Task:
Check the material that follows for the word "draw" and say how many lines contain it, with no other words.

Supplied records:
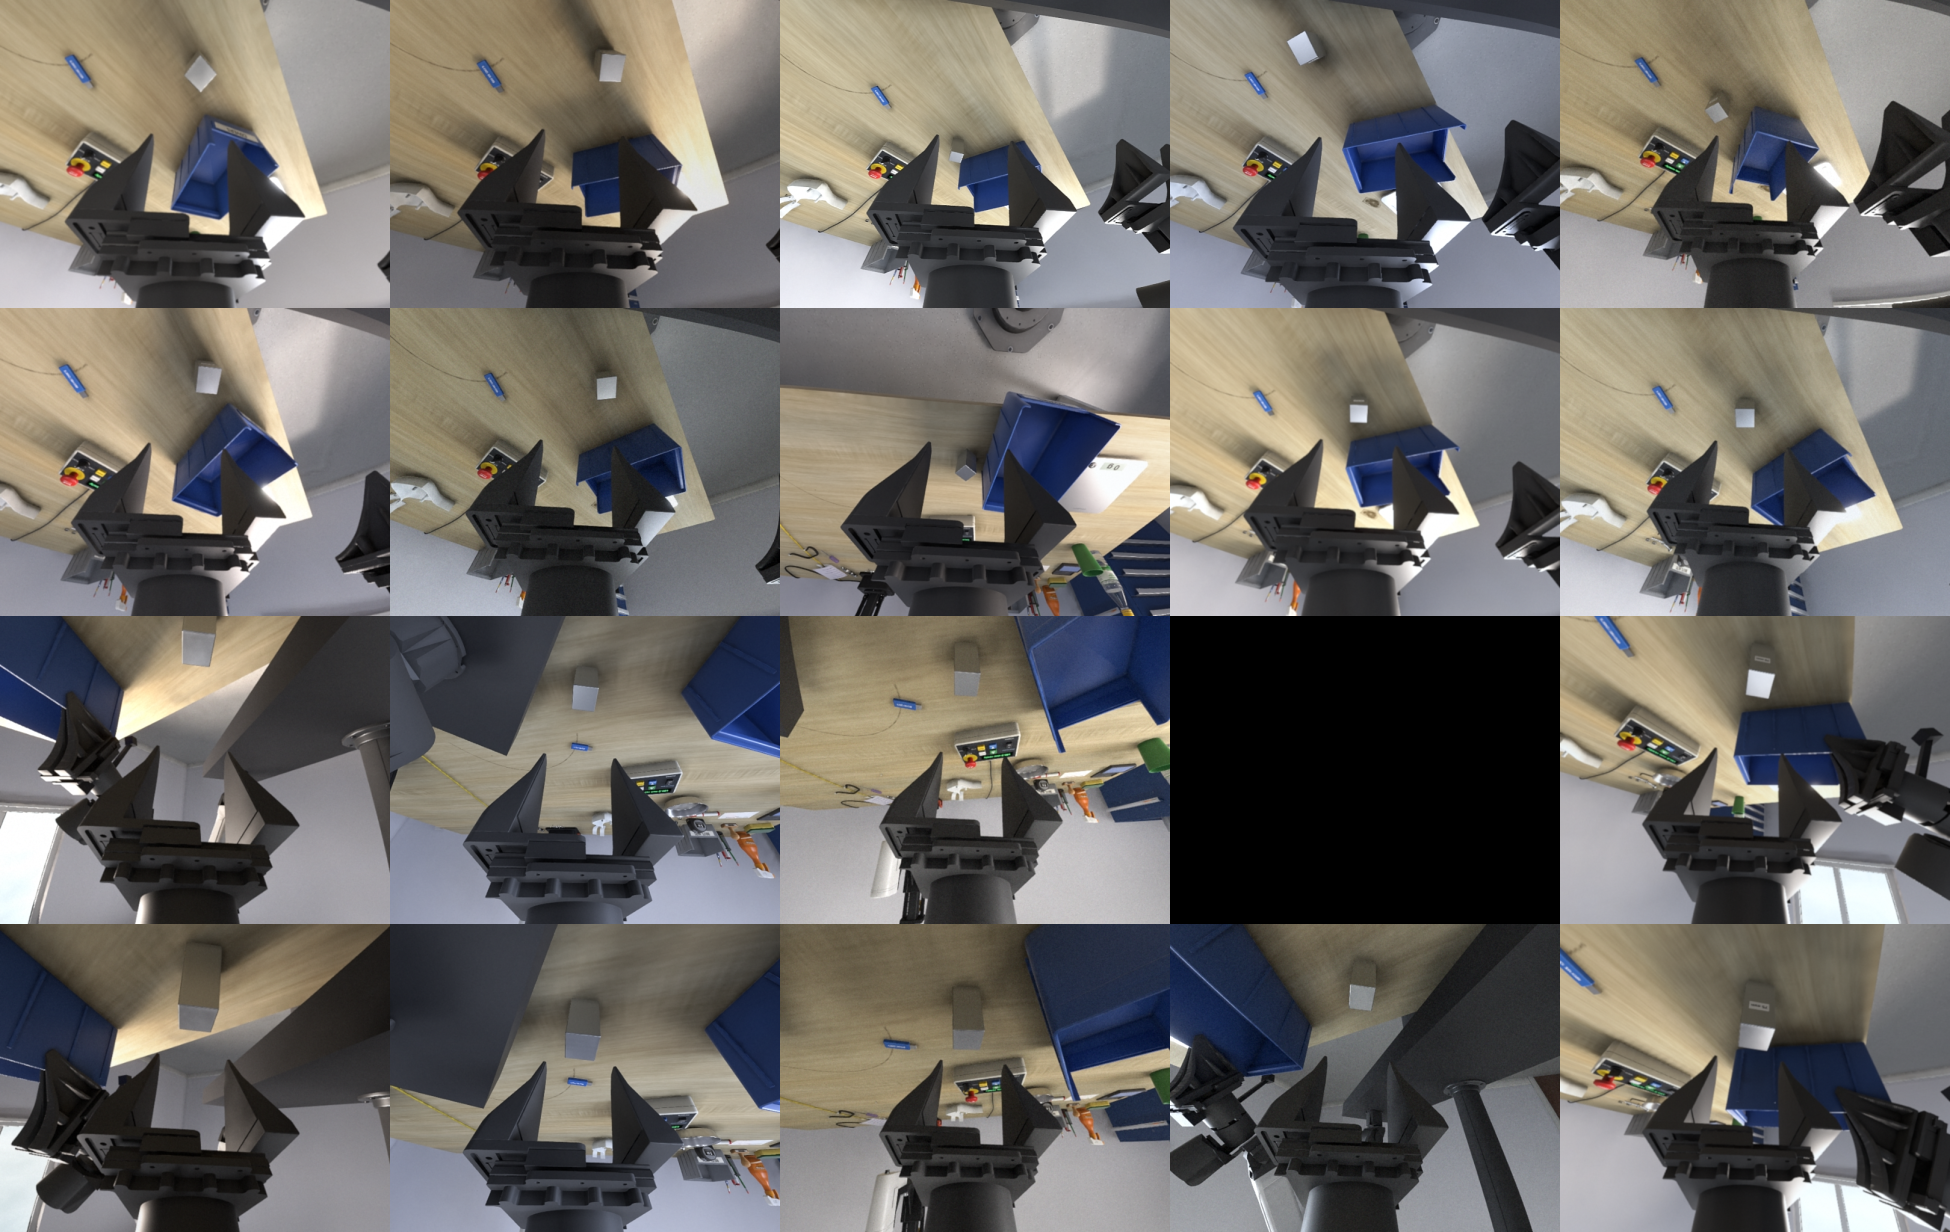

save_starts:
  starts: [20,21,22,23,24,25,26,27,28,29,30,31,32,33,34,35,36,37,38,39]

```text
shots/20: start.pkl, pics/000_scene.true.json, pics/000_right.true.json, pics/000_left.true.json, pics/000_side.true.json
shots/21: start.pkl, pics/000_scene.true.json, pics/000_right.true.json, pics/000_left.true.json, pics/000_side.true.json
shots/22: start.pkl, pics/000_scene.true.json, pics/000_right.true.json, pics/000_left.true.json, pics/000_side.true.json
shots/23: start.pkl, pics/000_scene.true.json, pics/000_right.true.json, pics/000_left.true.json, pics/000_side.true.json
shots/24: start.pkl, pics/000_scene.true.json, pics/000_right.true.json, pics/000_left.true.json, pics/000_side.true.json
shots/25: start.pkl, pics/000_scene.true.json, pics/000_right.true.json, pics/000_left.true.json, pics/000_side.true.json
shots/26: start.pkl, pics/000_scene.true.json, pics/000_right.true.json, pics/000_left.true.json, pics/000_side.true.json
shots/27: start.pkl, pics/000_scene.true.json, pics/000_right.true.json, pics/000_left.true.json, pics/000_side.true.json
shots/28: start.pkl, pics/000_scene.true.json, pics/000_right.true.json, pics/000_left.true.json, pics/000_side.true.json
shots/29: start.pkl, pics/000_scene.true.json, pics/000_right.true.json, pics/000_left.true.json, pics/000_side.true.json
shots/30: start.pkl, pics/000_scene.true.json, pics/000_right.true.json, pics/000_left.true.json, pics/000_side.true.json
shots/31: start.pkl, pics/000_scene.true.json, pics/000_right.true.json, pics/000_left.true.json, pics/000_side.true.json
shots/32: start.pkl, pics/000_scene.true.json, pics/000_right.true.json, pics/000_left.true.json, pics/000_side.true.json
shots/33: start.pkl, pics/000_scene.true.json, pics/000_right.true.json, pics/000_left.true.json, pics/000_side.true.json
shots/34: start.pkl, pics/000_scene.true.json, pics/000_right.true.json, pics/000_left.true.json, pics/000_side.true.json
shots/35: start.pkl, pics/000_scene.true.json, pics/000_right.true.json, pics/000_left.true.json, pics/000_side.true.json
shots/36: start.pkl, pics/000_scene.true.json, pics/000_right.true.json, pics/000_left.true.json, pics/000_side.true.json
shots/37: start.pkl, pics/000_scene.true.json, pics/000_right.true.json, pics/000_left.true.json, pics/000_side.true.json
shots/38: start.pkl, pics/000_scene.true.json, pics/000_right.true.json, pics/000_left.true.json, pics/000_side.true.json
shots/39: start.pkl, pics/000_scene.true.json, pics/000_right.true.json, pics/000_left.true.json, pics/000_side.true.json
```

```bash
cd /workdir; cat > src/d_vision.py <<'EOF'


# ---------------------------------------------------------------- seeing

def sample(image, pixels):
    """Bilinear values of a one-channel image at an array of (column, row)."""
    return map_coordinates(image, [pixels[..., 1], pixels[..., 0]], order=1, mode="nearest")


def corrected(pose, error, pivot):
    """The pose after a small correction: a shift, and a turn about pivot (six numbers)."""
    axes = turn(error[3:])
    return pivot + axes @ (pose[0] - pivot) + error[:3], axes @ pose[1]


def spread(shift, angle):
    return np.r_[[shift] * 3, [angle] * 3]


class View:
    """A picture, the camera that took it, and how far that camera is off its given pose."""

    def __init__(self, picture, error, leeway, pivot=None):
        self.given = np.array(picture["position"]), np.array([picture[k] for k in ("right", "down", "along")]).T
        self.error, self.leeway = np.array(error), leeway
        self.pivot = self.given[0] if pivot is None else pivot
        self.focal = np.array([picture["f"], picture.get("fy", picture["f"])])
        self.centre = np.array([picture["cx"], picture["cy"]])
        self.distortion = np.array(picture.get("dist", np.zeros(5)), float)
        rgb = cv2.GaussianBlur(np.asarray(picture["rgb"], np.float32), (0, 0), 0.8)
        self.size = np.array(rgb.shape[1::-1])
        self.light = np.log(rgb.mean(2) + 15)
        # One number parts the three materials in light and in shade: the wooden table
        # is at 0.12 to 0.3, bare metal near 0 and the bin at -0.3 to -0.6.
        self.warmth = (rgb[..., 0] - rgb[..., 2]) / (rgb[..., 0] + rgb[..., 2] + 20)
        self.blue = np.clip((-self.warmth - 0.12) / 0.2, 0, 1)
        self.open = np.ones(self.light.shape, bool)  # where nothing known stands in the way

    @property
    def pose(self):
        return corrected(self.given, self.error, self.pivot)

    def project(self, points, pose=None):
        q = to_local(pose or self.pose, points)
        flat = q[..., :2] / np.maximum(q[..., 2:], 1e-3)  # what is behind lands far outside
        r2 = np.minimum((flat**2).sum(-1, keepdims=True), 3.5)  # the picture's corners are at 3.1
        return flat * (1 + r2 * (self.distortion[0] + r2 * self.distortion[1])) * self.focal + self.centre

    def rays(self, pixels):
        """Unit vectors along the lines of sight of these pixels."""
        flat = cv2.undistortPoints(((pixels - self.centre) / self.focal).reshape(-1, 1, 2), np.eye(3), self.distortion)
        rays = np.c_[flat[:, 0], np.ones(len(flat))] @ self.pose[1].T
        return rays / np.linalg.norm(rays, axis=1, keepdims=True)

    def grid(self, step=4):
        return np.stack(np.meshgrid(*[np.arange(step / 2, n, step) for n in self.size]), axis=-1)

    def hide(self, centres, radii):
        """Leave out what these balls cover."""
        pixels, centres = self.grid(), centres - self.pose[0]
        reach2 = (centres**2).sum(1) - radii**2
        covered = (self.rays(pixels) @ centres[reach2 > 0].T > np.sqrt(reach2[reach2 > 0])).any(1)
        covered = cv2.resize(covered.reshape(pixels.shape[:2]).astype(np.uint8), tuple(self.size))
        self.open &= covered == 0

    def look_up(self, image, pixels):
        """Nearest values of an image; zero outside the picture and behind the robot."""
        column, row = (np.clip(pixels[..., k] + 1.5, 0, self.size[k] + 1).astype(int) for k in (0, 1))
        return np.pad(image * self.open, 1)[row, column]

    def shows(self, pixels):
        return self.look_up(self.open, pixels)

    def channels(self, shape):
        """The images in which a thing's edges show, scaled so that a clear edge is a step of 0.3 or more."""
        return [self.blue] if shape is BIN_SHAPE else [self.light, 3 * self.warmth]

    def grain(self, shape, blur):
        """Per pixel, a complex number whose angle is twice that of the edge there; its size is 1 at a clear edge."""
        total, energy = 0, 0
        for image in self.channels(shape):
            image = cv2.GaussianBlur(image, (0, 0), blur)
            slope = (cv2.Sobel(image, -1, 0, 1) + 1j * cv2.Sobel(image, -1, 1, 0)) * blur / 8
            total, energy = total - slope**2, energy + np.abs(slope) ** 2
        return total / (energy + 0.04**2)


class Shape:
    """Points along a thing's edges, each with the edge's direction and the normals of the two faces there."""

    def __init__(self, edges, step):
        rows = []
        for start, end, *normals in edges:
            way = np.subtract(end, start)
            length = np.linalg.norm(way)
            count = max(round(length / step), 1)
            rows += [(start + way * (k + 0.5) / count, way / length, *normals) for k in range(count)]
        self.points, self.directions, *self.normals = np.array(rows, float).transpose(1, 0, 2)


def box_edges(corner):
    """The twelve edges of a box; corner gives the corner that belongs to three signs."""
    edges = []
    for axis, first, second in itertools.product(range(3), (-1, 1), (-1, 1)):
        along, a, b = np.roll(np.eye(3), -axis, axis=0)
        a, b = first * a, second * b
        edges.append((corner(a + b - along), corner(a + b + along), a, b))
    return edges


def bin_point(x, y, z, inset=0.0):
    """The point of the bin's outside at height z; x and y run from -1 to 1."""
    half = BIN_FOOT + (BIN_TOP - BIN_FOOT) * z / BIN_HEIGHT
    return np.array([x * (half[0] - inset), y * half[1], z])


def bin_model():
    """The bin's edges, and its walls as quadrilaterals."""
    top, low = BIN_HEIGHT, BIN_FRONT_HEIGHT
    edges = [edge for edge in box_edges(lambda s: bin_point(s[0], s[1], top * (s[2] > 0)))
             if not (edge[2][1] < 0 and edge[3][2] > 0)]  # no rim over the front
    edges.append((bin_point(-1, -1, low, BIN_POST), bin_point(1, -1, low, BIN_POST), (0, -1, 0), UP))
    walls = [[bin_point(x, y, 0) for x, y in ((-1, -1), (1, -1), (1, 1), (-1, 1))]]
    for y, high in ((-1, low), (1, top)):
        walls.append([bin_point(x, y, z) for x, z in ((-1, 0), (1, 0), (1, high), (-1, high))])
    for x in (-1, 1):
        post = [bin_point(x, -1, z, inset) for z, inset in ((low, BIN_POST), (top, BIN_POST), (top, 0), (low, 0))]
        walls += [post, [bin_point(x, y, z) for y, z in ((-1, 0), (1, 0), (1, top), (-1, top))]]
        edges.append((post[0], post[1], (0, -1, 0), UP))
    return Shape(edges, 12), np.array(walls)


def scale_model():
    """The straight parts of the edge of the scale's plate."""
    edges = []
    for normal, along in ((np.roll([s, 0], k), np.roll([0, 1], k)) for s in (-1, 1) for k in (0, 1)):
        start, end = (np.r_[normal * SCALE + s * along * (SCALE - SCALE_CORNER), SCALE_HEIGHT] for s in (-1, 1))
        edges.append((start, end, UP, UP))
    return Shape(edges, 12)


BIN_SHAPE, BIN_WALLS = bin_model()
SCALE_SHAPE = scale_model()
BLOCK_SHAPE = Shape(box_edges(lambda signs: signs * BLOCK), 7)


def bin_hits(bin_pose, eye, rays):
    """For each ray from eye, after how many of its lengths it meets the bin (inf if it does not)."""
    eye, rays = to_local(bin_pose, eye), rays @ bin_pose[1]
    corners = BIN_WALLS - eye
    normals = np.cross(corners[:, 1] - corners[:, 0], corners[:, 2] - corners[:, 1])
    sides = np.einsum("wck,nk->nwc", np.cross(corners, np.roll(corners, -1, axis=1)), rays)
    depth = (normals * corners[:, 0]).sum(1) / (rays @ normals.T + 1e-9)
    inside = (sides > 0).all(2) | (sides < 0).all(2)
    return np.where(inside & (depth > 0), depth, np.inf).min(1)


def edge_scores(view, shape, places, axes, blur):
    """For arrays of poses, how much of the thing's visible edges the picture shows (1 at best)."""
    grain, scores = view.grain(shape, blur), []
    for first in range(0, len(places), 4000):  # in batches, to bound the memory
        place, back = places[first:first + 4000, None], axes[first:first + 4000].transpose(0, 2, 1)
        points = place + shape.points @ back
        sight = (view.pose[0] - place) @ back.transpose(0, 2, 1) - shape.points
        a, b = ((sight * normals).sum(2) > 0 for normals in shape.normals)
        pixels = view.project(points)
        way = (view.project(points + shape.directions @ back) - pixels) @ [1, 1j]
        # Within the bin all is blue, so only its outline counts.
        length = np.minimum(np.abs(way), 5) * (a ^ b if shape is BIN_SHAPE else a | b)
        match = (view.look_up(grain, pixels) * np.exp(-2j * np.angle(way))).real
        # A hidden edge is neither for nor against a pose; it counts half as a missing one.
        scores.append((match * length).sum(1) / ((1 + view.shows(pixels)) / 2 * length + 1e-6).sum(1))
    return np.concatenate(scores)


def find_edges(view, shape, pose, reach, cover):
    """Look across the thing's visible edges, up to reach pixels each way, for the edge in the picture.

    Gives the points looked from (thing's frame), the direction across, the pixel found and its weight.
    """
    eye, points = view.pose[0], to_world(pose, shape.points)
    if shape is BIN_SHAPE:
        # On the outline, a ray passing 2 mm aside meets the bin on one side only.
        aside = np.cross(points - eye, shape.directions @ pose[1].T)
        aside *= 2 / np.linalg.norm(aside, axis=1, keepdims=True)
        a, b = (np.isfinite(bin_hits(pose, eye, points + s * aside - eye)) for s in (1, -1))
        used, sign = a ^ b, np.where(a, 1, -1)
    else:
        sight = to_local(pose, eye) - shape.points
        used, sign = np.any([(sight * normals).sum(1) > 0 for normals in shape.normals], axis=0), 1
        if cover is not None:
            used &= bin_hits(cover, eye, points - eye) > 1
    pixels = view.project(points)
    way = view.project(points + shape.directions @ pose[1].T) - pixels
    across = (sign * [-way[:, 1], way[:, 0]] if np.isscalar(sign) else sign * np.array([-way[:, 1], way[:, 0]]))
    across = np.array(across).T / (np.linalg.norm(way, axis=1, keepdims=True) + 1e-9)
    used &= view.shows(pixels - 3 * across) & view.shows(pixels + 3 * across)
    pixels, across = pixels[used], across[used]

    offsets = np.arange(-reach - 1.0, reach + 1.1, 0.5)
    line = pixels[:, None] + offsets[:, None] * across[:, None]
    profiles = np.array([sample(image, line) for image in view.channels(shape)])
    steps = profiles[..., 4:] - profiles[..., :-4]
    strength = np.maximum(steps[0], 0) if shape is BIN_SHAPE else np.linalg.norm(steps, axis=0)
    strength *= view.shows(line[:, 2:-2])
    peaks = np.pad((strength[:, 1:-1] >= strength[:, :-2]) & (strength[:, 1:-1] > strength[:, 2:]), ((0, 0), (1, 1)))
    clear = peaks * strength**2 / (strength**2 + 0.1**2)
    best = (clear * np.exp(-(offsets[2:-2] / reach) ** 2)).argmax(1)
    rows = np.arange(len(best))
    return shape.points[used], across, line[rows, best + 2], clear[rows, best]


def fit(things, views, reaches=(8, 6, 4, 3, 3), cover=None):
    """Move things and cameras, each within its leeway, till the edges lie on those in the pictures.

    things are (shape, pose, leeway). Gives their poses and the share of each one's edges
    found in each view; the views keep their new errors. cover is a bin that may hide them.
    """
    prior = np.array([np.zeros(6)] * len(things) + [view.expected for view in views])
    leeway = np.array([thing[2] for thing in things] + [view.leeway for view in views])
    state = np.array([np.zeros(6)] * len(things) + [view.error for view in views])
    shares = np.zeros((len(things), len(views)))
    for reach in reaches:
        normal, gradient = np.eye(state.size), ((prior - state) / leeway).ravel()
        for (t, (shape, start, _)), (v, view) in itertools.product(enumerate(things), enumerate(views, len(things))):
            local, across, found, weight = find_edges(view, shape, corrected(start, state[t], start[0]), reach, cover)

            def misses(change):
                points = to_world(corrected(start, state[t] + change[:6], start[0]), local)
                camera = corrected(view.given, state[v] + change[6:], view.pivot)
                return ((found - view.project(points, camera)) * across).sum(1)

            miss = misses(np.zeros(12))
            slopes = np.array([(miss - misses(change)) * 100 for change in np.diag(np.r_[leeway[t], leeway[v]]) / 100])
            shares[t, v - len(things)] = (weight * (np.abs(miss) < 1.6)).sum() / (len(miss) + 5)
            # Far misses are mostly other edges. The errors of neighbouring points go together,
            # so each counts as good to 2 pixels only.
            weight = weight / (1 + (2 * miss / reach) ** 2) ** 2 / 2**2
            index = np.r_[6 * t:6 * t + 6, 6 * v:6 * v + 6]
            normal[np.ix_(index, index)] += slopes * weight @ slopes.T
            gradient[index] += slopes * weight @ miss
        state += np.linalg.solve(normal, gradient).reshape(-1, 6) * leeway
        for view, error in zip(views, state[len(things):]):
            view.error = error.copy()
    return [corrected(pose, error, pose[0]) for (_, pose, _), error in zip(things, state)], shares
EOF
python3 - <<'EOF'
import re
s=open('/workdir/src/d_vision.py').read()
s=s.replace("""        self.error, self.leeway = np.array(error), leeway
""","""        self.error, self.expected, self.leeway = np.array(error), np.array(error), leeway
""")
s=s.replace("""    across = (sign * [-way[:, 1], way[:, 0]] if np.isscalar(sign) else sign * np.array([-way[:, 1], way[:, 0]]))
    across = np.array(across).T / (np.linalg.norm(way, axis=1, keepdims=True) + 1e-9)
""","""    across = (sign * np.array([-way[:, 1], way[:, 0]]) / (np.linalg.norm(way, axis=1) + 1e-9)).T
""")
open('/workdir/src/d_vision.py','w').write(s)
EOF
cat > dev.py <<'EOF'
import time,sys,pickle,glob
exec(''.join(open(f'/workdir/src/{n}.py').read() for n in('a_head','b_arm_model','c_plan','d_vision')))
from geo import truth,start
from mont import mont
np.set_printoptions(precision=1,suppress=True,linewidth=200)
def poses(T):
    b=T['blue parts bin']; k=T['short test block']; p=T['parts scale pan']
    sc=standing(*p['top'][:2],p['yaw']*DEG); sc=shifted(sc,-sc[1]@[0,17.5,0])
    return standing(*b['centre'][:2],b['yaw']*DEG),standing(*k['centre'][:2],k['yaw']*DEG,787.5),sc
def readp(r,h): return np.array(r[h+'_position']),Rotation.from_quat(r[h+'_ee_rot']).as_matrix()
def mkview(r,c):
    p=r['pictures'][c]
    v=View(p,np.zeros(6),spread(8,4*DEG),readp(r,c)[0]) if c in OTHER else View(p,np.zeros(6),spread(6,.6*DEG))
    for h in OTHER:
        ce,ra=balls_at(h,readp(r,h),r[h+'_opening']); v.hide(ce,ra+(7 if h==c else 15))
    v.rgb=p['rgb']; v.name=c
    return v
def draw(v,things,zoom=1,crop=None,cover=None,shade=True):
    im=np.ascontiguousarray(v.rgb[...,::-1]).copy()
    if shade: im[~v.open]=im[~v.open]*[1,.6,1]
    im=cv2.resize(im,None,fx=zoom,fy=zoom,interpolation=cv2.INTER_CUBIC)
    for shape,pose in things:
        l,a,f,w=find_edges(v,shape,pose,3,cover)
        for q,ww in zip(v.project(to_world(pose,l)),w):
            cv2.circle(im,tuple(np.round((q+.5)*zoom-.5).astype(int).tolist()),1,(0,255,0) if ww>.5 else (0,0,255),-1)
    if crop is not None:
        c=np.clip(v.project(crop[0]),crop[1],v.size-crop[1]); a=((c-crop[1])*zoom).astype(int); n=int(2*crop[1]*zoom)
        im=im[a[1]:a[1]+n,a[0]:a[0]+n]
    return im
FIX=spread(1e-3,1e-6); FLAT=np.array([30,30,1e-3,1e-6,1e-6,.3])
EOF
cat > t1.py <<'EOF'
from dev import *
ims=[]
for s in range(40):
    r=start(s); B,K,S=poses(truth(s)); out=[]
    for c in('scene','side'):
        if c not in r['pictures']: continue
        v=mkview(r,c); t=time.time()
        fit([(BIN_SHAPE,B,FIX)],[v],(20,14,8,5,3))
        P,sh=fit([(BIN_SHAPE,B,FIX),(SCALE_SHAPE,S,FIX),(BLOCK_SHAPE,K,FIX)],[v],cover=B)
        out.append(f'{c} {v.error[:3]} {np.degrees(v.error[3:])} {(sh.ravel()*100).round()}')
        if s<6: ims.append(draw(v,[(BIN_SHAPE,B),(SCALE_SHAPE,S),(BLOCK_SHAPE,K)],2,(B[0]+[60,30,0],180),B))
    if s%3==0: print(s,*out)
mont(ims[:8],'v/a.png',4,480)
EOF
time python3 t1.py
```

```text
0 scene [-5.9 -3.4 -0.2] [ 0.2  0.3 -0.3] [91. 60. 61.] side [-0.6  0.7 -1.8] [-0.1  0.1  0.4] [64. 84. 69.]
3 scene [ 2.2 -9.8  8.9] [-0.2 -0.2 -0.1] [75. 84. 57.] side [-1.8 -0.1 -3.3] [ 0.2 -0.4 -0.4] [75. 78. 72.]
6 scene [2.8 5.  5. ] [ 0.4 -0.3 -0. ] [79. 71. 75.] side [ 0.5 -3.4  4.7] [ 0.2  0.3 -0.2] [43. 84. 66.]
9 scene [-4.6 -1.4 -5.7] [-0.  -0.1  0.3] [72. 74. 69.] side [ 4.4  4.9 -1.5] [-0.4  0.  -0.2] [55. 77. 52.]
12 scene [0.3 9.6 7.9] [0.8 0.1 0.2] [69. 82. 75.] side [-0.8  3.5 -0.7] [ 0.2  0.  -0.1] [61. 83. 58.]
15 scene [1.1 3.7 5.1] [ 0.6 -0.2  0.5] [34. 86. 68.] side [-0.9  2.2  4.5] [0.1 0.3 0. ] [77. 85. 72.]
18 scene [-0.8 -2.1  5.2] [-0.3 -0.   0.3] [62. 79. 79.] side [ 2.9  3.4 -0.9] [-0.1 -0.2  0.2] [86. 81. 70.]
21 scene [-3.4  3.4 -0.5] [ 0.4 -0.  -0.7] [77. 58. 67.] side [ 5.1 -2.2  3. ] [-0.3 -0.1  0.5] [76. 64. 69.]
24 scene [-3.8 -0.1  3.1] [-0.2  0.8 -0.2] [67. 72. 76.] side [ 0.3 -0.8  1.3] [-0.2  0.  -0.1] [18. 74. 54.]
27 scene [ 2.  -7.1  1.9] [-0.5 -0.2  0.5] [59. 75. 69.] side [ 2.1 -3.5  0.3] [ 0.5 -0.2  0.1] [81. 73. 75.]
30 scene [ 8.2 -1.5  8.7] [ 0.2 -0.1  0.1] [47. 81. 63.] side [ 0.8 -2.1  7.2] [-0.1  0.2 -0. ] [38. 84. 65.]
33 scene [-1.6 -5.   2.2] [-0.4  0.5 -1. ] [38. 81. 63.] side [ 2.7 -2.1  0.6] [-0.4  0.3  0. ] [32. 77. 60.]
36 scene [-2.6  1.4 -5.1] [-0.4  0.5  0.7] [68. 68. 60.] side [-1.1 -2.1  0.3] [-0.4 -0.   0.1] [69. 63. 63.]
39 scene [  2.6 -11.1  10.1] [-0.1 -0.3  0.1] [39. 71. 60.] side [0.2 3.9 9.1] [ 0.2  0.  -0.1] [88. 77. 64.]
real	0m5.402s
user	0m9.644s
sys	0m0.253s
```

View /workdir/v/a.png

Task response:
2